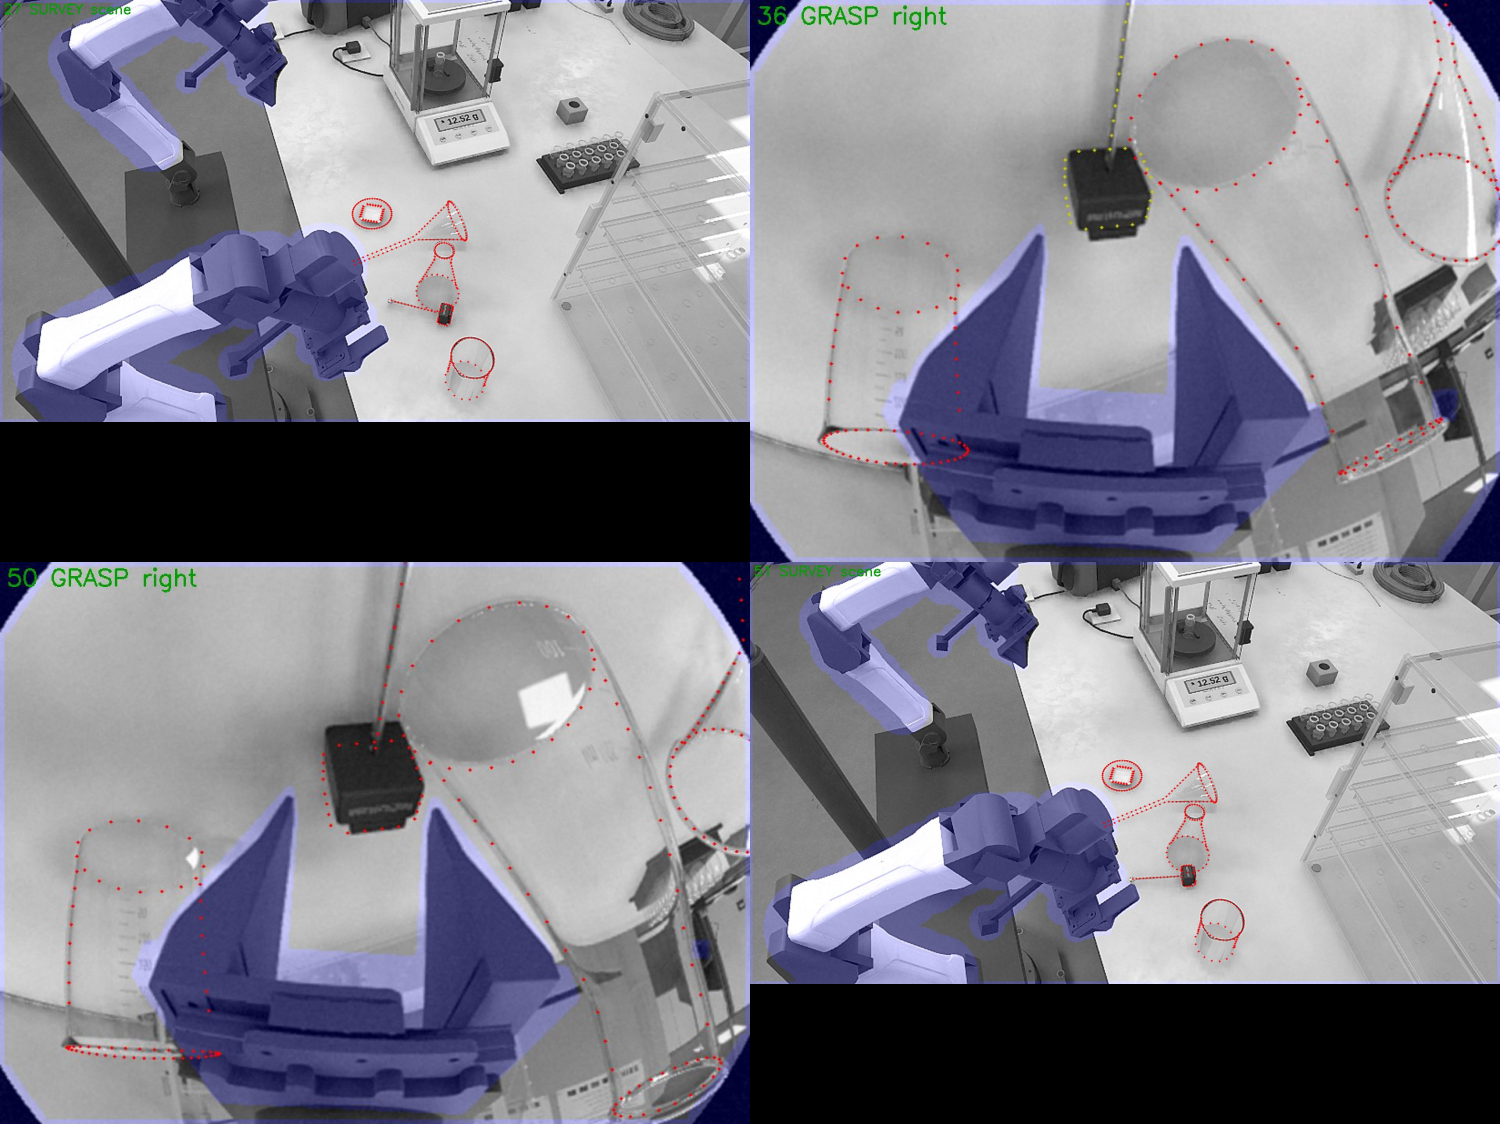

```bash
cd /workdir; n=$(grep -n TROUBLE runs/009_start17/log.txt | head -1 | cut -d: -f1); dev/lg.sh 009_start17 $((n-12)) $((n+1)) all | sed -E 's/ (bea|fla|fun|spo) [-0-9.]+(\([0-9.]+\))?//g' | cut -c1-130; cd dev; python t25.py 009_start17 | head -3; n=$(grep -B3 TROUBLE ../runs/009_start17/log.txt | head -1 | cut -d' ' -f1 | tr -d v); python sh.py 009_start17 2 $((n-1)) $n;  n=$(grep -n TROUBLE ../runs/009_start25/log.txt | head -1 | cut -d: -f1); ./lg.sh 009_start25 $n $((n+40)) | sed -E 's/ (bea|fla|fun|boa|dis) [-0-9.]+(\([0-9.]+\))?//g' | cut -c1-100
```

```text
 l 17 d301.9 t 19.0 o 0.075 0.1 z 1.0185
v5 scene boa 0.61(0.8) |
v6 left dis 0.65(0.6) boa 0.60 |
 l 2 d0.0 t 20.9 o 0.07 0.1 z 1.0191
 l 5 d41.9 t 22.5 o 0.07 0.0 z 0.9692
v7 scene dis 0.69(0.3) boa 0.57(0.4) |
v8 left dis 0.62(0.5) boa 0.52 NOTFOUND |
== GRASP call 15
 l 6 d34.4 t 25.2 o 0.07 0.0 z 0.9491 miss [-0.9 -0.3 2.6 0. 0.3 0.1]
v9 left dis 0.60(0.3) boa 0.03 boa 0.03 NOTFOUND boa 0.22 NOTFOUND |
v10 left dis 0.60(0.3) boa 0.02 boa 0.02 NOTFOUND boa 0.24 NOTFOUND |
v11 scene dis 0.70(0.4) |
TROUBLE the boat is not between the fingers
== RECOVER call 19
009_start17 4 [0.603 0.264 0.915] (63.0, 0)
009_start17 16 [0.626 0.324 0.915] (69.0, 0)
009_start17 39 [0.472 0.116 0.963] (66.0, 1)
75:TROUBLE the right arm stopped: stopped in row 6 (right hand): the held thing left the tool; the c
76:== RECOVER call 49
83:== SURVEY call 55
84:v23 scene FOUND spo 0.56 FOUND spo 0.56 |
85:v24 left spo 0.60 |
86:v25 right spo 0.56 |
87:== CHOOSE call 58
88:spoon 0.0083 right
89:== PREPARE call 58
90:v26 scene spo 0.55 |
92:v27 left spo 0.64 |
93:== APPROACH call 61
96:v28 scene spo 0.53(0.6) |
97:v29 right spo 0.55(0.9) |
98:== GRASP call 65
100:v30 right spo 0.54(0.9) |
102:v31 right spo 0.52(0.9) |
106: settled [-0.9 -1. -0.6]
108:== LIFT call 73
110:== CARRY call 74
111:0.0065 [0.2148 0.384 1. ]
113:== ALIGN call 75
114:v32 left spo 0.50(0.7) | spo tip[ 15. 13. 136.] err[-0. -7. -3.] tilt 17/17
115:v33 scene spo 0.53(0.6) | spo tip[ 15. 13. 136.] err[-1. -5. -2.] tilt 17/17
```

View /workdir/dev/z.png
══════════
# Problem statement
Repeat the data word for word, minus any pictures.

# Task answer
```bash
cd /workdir; n=$(grep -n TROUBLE runs/009_start17/log.txt | head -1 | cut -d: -f1); dev/lg.sh 009_start17 $((n-12)) $((n+1)) all | sed -E 's/ (bea|fla|fun|spo) [-0-9.]+(\([0-9.]+\))?//g' | cut -c1-130; cd dev; python t25.py 009_start17 | head -3; n=$(grep -B3 TROUBLE ../runs/009_start17/log.txt | head -1 | cut -d' ' -f1 | tr -d v); python sh.py 009_start17 2 $((n-1)) $n;  n=$(grep -n TROUBLE ../runs/009_start25/log.txt | head -1 | cut -d: -f1); ./lg.sh 009_start25 $n $((n+40)) | sed -E 's/ (bea|fla|fun|boa|dis) [-0-9.]+(\([0-9.]+\))?//g' | cut -c1-100
```

```text
 l 17 d301.9 t 19.0 o 0.075 0.1 z 1.0185
v5 scene boa 0.61(0.8) |
v6 left dis 0.65(0.6) boa 0.60 |
 l 2 d0.0 t 20.9 o 0.07 0.1 z 1.0191
 l 5 d41.9 t 22.5 o 0.07 0.0 z 0.9692
v7 scene dis 0.69(0.3) boa 0.57(0.4) |
v8 left dis 0.62(0.5) boa 0.52 NOTFOUND |
== GRASP call 15
 l 6 d34.4 t 25.2 o 0.07 0.0 z 0.9491 miss [-0.9 -0.3 2.6 0. 0.3 0.1]
v9 left dis 0.60(0.3) boa 0.03 boa 0.03 NOTFOUND boa 0.22 NOTFOUND |
v10 left dis 0.60(0.3) boa 0.02 boa 0.02 NOTFOUND boa 0.24 NOTFOUND |
v11 scene dis 0.70(0.4) |
TROUBLE the boat is not between the fingers
== RECOVER call 19
009_start17 4 [0.603 0.264 0.915] (63.0, 0)
009_start17 16 [0.626 0.324 0.915] (69.0, 0)
009_start17 39 [0.472 0.116 0.963] (66.0, 1)
75:TROUBLE the right arm stopped: stopped in row 6 (right hand): the held thing left the tool; the c
76:== RECOVER call 49
83:== SURVEY call 55
84:v23 scene FOUND spo 0.56 FOUND spo 0.56 |
85:v24 left spo 0.60 |
86:v25 right spo 0.56 |
87:== CHOOSE call 58
88:spoon 0.0083 right
89:== PREPARE call 58
90:v26 scene spo 0.55 |
92:v27 left spo 0.64 |
93:== APPROACH call 61
96:v28 scene spo 0.53(0.6) |
97:v29 right spo 0.55(0.9) |
98:== GRASP call 65
100:v30 right spo 0.54(0.9) |
102:v31 right spo 0.52(0.9) |
106: settled [-0.9 -1. -0.6]
108:== LIFT call 73
110:== CARRY call 74
111:0.0065 [0.2148 0.384 1. ]
113:== ALIGN call 75
114:v32 left spo 0.50(0.7) | spo tip[ 15. 13. 136.] err[-0. -7. -3.] tilt 17/17
115:v33 scene spo 0.53(0.6) | spo tip[ 15. 13. 136.] err[-1. -5. -2.] tilt 17/17
```

View /workdir/dev/z.png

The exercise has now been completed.